During his budget address to City Council on March 2, Philadelphia Mayor Jim Kenney said that among the nation’s 10 largest cities, Philadelphia ranked first in poverty and last in job creation.
Kenney also noted that Philadelphia even trailed perpetually economically distressed cities like Baltimore and Detroit. Then the mayor said this: “Nearly every task force, commission, committee and working group that has looked at how to improve Philadelphia’s economy has noted that our tax policy consistently holds us back.”
It was a blunt and honest appraisal, something you rarely hear from a politician.
In recent years, the city has incrementally reduced some of its most onerous taxes, including a wage tax that’s much higher than Philadelphia’s suburbs. Some 60,000 small businesses in Philadelphia no longer pay a Business Income & Receipts Tax, commonly known by the acronym BIRT, as a result of a reform that exempted the first $100,000 of a business’s gross receipts from the tax.
Another reform in 2013 exempted all new businesses that create three jobs in their first year of operations and have six employees by the end of the second year from BIRT for the first two tax years of operations in the city.
But the reforms have done little to really goose the city’s economy. We need to take a bigger bite out of BIRT if we want to speed up growth. BIRT levies a 1.45 percent tax on a business’s gross receipts above $100,000 and 6.45 percent tax on taxable net income. Every individual, partnership, association or corporation engaged in a business, profession or other activity in the city must file a BIRT return, even if they did not have taxable income during the preceding year.
BIRT, which accounts for 14 percent of the city’s general fund revenue, is expected to generate $445 million for the city in the fiscal year that ends June 30.
When you have to write a check to the city for 1.45 percent of gross sales over $100,000, that’s money a business doesn’t have to reinvest in the business or hire new workers.
Consider a business that had $1 million in gross sales in Philadelphia in 2016. That business would have to pay $13,050 to the city plus 6.45 percent of whatever taxable net income they had.
A few weeks after Mayor Kenney gave his budget address, TechNet and the Progressive Policy Institute released a report that identified 15 “emerging” tech hubs, ranking Philadelphia No. 10 on the list. (StartupPHL says there are 5,100 tech businesses in the city.)

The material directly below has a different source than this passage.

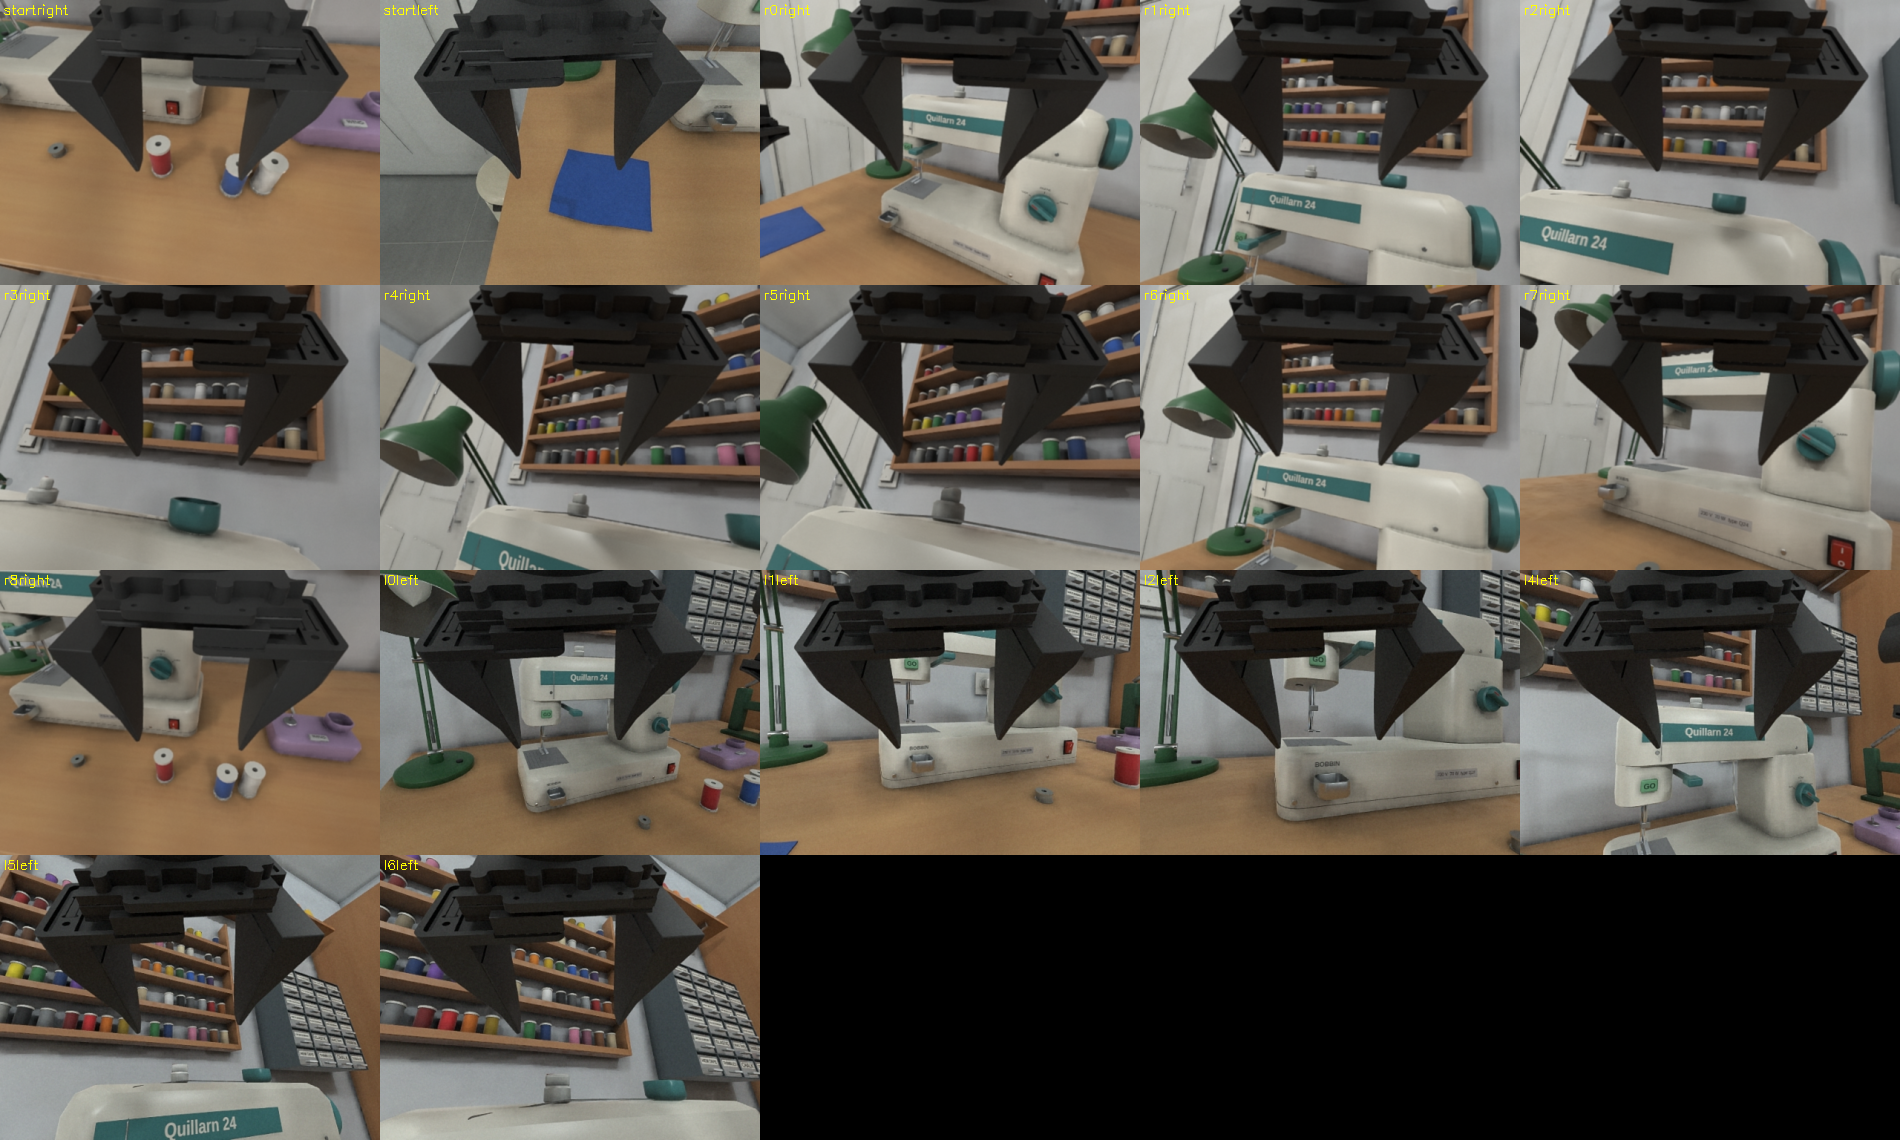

TechNet said the emerging hubs were likely to be more successful if they followed an agenda that included tax incentives to encourage investment in local companies and a pro-innovation regulatory and fiscal policy that reduced the burden of taxation and regulation on small companies.
A good place for Philadelphia to start would be to abolish the gross receipts portion of BIRT. That’s money that could be better used for business growth and job creation.